The shortlisted candidates for the Arts award are Visual Rebellion, a platform for sharing the work of photographers, filmmakers, and artists documenting the protests in Myanmar; Iranian rapper Toomaj Salehi, who sings about injustice and the abuse of civil society by the authorities, for which he has been imprisoned; and Ukrainians, curator Maria Lanko and artist Pavlo Makov, who have worked to protect Ukrainian art in the face of Russian war crimes.
The shortlisted candidates for the Campaigning award are Matiullah Wesa from Afghanistan who has worked to ensure all children, but especially girls, have access to education and educational materials; Russian student Olesya Krivtsova who has publicly opposed Russia’s war on Ukraine and has fled the country to avoid up to 10 years’ imprisonment; the Xinjiang Victim’s Database, which records the incarceration and persecution of the Uyghur population in Xinjiang province; and the Africa Human Rights Network which works to support and protect human rights defenders across the Great Lakes region of Africa.

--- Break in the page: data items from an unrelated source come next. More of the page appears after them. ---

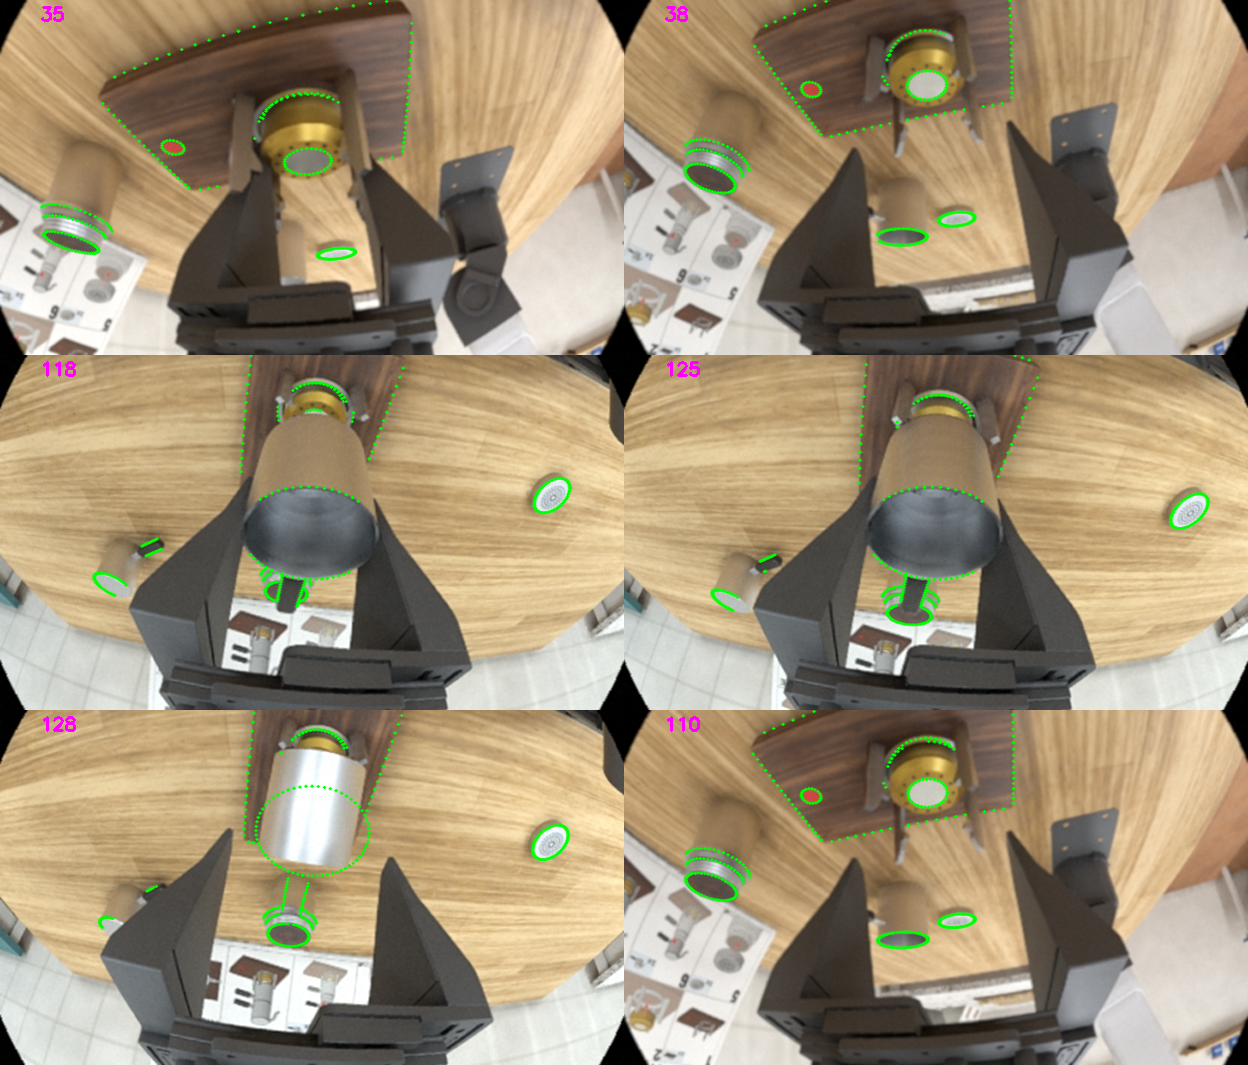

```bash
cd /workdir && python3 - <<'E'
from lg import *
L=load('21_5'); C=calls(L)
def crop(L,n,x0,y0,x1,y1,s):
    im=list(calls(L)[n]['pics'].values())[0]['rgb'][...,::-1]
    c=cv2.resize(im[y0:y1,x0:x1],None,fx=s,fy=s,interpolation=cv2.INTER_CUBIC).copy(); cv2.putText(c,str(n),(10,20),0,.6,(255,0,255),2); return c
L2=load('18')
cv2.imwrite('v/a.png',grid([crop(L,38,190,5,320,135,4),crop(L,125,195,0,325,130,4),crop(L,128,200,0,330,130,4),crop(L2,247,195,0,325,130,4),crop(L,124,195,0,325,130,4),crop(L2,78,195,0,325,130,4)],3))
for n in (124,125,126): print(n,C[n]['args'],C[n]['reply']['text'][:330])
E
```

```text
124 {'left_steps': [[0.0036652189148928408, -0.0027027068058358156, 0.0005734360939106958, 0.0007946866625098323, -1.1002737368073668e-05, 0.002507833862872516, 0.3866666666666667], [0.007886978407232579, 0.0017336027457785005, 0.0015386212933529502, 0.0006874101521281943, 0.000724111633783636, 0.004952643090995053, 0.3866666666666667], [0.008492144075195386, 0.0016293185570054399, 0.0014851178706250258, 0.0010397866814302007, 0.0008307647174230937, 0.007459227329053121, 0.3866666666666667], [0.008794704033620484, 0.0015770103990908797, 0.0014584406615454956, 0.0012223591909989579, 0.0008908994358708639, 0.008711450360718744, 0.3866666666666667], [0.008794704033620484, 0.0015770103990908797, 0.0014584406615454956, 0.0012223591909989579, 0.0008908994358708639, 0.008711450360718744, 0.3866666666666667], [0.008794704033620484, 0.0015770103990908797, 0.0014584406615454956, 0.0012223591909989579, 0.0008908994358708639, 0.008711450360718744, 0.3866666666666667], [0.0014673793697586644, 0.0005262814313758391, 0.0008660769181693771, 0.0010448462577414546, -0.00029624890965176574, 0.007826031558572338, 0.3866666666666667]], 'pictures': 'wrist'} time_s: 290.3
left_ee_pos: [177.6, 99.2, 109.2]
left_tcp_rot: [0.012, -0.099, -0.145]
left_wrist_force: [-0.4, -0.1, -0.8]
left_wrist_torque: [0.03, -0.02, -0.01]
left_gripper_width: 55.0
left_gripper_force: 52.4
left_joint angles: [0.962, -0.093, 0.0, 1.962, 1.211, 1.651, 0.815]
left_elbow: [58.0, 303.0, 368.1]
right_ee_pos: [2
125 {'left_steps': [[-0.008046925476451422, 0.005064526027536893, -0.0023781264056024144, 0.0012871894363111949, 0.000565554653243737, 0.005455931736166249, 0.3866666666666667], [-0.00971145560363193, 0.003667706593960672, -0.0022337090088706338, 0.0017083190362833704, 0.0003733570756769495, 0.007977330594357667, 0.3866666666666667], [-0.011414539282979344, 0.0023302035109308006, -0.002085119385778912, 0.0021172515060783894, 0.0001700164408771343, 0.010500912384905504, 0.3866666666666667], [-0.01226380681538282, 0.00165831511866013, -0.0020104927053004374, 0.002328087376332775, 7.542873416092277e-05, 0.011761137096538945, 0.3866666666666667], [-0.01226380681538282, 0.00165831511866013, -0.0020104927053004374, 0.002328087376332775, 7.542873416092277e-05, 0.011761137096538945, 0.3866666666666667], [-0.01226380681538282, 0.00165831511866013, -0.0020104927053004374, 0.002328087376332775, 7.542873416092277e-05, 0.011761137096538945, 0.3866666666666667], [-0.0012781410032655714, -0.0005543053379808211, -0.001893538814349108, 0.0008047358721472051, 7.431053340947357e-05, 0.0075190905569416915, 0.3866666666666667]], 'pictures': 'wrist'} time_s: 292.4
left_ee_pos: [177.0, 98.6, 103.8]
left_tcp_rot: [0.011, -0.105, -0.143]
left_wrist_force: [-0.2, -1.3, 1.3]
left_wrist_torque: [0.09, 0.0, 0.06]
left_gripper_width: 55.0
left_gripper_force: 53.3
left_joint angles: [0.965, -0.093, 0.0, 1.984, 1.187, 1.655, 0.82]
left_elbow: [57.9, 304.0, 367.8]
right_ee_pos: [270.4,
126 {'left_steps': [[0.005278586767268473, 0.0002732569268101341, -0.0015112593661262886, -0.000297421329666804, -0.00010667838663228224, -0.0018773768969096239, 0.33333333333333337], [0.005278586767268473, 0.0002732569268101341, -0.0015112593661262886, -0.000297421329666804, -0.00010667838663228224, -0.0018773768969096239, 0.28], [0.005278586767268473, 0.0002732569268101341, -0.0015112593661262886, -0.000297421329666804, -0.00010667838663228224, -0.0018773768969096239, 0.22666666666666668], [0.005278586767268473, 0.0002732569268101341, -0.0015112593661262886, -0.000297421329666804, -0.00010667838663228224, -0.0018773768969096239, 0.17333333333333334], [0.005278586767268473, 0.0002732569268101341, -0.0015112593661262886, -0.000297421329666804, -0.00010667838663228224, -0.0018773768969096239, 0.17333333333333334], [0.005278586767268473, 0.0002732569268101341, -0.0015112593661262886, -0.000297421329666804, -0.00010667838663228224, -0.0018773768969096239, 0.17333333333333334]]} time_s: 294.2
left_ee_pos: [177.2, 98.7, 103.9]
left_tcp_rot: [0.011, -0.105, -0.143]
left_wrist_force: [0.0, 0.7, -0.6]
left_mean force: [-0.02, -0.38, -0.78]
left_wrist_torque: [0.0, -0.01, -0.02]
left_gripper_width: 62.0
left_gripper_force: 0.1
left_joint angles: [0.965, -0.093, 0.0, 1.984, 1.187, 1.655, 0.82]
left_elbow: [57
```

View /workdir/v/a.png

And the shortlisted candidates for the Journalism award are Bilan Media, Somalia’s first women-only media organisation and newsroom; Mohammed Zubair, co-founder of the Indian fact-checking platform Alt News which has led to threats after challenging misinformation; and Afghan Mortaza Behboudi, in exile in France, who continues to travel to Afghanistan every month to work with different media outlets to ensure the voices of Afghans are heard.
The Freedom of Expression Awards are a time to remind ourselves of the importance of freedom of expression and to commit ourselves to protecting our own freedom of expression. It is easily lost but hard fought for. We must not forget that.